SCHOLES: Yes, he certainly was. Everyone has their favorite Bill Russell story. And now -- you know, we'll wait and see. Maybe the NBA will do like a Bill Russell day like they do --


SCHOLES: -- in baseball where everyone wears the number six. Maybe they have plans for that down the line.

ROMANS: All right, number six.

Thanks so much for that, Andy. Nice to see you this morning.

SCHOLES: All right.

ROMANS: Have a great weekend, Andy.

Thanks for joining us. I'm Christine Romans. "NEW DAY" picks it up right now.
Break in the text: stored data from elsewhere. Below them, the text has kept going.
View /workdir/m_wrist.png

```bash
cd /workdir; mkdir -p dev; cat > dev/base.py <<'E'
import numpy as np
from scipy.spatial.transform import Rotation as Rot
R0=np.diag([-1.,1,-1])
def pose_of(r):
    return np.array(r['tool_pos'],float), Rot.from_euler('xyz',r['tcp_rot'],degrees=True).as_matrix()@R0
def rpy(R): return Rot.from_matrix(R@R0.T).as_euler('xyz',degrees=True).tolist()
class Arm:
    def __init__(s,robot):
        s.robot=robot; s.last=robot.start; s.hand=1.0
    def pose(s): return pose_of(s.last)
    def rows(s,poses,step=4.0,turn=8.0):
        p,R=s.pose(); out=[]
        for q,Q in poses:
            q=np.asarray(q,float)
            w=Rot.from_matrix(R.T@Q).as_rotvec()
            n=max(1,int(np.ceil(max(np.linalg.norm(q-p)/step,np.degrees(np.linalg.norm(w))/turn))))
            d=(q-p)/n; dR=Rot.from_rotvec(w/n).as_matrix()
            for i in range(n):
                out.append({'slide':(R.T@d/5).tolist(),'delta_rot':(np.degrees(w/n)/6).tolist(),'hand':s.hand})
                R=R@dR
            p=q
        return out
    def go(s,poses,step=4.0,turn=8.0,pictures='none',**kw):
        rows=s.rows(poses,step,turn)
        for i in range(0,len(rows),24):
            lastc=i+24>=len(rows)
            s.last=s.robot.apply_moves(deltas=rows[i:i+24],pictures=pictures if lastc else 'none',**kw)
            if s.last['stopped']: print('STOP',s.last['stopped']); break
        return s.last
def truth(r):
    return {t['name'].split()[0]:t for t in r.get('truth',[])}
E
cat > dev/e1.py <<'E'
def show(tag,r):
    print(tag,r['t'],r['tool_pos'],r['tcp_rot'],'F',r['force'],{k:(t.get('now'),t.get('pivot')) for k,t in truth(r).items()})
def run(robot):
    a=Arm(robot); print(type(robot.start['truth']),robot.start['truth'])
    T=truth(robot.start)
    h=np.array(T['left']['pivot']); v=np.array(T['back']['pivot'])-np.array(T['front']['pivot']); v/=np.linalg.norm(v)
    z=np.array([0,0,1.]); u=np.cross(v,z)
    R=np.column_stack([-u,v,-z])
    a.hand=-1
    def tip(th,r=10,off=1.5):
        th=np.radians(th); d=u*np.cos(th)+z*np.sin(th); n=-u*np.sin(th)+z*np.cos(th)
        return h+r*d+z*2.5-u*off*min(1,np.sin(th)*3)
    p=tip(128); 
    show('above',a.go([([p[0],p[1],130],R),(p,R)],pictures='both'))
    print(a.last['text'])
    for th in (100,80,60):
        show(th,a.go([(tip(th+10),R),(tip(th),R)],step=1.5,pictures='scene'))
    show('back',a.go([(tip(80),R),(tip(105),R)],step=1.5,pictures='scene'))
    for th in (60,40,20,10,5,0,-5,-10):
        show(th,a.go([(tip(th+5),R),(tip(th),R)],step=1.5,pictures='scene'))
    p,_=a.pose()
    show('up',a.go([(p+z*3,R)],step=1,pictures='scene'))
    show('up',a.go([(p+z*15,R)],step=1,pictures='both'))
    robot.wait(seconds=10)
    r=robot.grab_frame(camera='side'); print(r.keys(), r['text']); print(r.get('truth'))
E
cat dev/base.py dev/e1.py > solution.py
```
BRIANNA KEILAR, CNN ANCHOR: Good morning to viewers here in the U.S. and around the world. It is Friday, August 12. And I'm Brianna Keilar alongside John Berman this morning.

After a day of extraordinary developments, this crossing overnight. Former President Trump says he will not oppose the release of documents related to the FBI's search of his Mar-a-Lago home. In a late-night post on his social media platform, Trump says he is, quote, "encouraging the immediate release of those documents." Now, his attorney was not so direct, saying that it doesn't appear that they would object to the release.

The Trump statement comes after the Justice Department filed a motion to unseal the search warrant. Trump's legal team has until 3:00 pm today to formally respond in court.

Attorney General Merrick Garland says he personally approved that decision to seek the Mar-a-Lago search warrant.

JOHN BERMAN, CNN ANCHOR: Yes. I just want to reiterate the point. Just because Trump said he wants the documents released, it doesn't necessarily mean that is what his lawyers will tell a judge. Remember, Trump has had possession of these documents.